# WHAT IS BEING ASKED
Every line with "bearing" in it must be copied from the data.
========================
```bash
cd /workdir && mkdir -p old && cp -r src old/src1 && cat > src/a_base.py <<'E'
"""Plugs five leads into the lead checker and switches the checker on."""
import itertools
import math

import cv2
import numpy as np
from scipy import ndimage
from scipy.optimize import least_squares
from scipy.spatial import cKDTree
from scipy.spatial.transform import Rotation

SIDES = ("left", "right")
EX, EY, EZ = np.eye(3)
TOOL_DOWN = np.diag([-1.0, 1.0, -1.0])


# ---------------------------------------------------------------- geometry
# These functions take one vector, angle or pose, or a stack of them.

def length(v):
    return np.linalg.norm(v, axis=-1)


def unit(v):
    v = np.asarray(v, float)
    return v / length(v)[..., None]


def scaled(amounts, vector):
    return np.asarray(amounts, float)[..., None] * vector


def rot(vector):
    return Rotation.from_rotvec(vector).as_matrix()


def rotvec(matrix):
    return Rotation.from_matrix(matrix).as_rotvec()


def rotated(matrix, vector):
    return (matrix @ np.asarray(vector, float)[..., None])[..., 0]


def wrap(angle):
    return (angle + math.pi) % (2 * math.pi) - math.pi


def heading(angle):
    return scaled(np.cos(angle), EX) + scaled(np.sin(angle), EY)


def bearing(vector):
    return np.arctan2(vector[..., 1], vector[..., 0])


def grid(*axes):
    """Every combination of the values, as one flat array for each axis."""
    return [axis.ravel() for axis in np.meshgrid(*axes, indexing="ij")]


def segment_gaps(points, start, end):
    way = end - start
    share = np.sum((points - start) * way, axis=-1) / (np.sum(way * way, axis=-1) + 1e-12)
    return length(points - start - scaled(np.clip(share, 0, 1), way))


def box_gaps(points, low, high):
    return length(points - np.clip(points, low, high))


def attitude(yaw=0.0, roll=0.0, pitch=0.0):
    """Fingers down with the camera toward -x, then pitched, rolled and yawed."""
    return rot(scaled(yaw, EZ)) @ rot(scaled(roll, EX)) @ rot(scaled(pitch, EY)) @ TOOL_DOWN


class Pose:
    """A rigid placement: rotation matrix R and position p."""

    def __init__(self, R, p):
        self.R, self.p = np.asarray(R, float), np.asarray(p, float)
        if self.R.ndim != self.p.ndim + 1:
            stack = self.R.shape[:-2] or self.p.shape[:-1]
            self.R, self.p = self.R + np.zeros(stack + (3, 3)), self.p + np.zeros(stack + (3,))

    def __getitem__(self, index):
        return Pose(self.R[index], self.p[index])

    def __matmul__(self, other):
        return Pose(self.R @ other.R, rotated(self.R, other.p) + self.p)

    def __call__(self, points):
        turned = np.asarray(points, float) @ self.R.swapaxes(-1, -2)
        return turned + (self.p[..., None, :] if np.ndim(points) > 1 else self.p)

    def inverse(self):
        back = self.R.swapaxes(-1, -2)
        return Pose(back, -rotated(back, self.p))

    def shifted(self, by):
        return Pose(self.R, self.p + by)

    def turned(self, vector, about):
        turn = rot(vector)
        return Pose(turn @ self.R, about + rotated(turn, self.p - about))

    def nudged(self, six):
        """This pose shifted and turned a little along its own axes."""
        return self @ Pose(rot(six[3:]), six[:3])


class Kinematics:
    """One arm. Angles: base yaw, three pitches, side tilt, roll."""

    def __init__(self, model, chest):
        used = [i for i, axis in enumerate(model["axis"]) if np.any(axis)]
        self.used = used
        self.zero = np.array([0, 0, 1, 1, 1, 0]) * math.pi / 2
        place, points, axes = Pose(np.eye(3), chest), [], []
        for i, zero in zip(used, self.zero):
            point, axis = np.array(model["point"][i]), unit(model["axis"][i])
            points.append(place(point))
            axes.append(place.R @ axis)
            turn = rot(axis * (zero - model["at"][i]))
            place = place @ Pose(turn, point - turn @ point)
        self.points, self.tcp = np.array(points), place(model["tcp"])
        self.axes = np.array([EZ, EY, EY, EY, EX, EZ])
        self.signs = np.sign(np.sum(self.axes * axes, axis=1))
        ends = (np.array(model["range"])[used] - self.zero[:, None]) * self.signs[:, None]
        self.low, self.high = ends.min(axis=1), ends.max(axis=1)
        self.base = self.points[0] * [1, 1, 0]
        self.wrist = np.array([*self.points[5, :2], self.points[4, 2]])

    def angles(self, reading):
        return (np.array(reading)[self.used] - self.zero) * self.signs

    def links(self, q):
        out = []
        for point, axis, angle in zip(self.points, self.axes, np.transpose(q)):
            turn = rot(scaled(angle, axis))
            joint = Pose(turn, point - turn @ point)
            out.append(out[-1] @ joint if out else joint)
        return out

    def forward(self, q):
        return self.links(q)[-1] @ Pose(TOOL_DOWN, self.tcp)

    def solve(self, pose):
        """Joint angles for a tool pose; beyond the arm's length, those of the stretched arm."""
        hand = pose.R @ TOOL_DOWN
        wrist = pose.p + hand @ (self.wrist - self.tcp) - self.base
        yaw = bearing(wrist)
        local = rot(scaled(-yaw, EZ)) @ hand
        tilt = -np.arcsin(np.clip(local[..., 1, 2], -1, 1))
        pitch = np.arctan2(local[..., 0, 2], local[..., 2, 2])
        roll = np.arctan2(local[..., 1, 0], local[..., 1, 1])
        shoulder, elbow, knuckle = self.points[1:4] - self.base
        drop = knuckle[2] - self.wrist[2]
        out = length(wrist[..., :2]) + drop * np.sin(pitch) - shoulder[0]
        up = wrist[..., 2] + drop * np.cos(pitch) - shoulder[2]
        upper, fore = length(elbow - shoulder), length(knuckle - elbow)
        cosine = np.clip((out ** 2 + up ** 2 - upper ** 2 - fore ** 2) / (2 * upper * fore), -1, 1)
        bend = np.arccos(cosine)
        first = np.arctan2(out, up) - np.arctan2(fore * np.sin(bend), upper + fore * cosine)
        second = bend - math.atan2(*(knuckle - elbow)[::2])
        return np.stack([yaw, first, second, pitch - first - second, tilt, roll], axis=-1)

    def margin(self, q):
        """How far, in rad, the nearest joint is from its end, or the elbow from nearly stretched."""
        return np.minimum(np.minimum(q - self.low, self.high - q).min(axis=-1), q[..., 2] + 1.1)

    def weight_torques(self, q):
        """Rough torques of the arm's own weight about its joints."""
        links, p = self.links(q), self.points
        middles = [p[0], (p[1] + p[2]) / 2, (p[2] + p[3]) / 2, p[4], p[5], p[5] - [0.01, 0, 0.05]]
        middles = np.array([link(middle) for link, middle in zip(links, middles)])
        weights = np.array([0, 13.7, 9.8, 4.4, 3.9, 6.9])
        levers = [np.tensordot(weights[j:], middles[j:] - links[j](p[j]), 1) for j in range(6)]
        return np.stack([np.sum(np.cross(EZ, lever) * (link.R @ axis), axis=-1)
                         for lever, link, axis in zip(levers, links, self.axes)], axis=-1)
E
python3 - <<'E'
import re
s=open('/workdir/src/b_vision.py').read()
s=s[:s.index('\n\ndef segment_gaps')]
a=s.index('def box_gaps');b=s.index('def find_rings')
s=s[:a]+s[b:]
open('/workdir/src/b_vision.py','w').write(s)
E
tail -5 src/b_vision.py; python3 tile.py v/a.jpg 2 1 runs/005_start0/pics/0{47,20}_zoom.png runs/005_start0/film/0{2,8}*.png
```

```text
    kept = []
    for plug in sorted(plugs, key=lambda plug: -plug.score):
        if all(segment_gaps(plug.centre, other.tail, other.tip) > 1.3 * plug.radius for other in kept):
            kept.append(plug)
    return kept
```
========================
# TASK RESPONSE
def bearing(vector):
        yaw = bearing(wrist)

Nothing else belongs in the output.